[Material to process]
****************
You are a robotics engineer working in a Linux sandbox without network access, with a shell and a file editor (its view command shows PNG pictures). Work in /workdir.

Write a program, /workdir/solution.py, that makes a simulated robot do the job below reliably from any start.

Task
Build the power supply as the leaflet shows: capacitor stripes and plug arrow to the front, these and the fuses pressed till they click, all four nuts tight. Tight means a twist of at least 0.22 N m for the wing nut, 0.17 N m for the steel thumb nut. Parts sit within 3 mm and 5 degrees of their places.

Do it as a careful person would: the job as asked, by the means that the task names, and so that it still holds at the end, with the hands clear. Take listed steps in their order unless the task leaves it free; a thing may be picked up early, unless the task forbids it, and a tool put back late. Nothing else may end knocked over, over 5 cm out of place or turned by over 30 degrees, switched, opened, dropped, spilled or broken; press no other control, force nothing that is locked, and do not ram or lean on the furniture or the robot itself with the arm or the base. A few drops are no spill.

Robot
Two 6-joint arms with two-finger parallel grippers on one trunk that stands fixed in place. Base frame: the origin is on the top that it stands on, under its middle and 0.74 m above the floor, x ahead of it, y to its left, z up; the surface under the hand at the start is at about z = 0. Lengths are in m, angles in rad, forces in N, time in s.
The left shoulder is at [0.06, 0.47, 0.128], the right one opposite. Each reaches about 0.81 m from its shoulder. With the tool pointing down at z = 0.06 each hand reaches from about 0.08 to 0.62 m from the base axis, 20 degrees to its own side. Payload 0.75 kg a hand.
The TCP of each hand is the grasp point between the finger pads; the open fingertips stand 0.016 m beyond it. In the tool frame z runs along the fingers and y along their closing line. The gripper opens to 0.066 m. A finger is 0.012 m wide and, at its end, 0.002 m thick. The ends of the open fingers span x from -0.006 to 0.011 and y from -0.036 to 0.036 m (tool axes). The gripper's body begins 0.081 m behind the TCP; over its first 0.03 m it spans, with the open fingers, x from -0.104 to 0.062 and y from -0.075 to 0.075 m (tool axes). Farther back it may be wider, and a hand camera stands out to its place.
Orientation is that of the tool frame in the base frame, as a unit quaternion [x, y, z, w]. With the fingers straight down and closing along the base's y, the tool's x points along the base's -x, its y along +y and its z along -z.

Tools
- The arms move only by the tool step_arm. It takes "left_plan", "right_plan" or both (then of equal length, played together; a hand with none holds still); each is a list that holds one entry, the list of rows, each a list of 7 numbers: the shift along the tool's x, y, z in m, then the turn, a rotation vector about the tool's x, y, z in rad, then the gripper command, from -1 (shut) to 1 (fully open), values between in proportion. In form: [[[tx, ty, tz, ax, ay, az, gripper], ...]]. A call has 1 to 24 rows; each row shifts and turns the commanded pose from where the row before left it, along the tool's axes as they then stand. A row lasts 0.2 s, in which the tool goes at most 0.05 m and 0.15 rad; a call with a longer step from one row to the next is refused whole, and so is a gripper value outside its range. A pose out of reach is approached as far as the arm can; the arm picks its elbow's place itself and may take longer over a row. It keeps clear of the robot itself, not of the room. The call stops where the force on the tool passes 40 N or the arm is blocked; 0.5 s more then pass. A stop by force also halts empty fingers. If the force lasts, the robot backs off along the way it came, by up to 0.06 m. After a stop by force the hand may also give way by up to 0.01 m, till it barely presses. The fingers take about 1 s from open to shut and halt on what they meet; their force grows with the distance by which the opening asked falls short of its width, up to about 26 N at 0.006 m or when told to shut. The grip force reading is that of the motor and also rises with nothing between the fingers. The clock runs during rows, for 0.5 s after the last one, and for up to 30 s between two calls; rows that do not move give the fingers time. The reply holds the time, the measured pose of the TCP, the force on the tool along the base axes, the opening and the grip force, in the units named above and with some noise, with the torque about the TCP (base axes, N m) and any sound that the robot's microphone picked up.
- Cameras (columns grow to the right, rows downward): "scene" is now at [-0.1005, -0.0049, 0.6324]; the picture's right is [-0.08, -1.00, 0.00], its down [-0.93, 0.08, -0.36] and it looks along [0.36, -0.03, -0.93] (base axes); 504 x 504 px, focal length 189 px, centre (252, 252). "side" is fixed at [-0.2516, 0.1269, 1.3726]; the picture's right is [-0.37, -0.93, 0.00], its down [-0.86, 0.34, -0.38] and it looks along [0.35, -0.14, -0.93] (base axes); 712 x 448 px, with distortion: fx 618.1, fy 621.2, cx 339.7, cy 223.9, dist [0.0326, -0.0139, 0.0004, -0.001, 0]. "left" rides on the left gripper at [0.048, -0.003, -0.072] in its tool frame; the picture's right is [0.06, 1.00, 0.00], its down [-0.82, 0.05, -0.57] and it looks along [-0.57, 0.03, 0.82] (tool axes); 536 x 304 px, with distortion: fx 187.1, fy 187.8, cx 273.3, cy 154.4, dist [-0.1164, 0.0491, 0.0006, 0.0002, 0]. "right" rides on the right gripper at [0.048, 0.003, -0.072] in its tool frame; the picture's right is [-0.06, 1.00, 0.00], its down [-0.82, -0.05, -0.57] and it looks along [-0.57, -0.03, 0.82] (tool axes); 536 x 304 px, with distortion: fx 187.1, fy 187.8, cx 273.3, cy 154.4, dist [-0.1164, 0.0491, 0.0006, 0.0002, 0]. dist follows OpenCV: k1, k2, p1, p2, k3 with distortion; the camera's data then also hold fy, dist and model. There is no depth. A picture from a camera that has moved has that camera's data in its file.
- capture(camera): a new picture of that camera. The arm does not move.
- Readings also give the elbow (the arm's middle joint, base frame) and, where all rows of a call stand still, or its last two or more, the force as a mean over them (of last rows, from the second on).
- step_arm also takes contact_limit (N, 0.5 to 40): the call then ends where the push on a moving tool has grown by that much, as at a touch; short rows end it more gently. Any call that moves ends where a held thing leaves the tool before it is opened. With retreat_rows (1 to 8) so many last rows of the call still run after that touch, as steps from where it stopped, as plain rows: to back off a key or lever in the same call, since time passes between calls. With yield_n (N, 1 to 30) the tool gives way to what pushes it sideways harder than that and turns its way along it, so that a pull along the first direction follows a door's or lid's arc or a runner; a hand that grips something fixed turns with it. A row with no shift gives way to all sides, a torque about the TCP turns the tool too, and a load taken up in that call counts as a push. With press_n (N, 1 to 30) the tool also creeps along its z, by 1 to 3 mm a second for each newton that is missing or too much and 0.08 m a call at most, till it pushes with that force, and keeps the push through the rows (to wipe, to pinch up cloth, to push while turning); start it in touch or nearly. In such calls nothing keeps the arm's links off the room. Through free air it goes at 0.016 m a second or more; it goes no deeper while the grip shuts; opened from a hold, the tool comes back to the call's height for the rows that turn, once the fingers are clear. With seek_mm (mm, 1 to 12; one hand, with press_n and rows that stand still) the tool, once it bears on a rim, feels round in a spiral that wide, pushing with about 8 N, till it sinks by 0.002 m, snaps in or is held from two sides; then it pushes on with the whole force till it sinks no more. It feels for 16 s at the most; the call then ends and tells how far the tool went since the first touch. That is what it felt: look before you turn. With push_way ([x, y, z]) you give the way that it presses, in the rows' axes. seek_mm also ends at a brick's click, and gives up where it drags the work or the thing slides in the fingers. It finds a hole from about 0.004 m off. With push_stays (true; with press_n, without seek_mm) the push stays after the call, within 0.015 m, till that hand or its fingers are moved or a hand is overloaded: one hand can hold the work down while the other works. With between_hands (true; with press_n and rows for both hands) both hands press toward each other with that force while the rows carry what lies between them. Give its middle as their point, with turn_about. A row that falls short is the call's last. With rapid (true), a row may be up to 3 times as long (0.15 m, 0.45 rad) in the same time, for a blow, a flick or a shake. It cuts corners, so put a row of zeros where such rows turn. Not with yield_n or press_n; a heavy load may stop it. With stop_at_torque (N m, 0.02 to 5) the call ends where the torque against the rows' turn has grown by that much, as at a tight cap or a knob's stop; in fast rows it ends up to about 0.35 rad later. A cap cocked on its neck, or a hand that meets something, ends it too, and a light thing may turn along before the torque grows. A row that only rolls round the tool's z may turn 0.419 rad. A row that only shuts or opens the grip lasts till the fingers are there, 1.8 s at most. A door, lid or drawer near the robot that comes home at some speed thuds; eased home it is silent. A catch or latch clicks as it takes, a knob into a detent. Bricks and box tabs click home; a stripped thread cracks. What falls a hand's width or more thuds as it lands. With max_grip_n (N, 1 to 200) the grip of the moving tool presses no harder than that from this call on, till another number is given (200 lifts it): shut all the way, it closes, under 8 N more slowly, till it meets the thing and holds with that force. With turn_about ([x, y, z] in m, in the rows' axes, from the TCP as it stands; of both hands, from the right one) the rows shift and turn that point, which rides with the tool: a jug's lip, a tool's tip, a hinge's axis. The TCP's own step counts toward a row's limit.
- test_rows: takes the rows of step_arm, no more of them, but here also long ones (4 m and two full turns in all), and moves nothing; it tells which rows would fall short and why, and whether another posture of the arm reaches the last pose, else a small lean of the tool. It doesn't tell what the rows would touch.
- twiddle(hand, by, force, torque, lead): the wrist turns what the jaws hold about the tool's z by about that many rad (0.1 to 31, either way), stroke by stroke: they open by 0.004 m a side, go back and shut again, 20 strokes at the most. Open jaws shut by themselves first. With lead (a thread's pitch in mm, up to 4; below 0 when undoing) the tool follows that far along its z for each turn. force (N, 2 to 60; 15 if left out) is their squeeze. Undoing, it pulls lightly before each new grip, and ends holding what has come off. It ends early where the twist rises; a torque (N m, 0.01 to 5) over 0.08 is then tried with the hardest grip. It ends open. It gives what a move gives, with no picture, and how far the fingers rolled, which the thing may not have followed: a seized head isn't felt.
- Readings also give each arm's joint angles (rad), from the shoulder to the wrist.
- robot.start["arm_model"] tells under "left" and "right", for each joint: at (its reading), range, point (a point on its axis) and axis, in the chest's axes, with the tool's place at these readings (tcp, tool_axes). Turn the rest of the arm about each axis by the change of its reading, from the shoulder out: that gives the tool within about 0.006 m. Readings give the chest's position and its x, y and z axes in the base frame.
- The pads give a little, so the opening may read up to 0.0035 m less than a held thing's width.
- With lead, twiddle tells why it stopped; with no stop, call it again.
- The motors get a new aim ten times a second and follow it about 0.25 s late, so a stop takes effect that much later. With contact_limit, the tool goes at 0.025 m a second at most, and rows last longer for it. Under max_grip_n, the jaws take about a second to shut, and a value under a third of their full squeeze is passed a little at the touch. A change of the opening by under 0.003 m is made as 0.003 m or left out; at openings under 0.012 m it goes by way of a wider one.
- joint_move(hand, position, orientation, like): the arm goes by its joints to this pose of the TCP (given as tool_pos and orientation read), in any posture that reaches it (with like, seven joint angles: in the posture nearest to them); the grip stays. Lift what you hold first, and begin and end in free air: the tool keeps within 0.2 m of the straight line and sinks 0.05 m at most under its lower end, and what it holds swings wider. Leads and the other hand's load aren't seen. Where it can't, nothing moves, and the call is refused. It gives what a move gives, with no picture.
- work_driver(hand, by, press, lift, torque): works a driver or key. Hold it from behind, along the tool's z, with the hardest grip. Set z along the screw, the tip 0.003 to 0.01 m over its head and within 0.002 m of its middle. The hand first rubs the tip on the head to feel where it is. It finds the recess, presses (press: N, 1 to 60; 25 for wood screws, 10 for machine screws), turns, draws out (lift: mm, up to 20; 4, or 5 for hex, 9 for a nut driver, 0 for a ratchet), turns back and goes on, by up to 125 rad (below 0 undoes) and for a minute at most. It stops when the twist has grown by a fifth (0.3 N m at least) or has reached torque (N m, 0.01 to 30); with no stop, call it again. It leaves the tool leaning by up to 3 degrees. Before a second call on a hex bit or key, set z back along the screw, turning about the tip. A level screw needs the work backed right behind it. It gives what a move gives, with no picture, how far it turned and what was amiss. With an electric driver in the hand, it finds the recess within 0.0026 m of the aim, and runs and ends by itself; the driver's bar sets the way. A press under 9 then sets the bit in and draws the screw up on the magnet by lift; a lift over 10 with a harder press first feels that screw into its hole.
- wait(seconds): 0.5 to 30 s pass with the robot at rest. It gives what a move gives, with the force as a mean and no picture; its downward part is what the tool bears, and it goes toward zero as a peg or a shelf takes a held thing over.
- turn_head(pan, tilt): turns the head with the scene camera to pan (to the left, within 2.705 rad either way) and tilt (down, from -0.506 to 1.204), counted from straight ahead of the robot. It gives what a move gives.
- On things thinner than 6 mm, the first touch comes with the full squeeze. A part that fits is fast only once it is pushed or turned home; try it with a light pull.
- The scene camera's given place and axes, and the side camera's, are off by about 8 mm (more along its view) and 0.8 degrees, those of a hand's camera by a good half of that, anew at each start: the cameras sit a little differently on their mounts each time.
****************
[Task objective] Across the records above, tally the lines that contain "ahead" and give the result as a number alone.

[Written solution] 2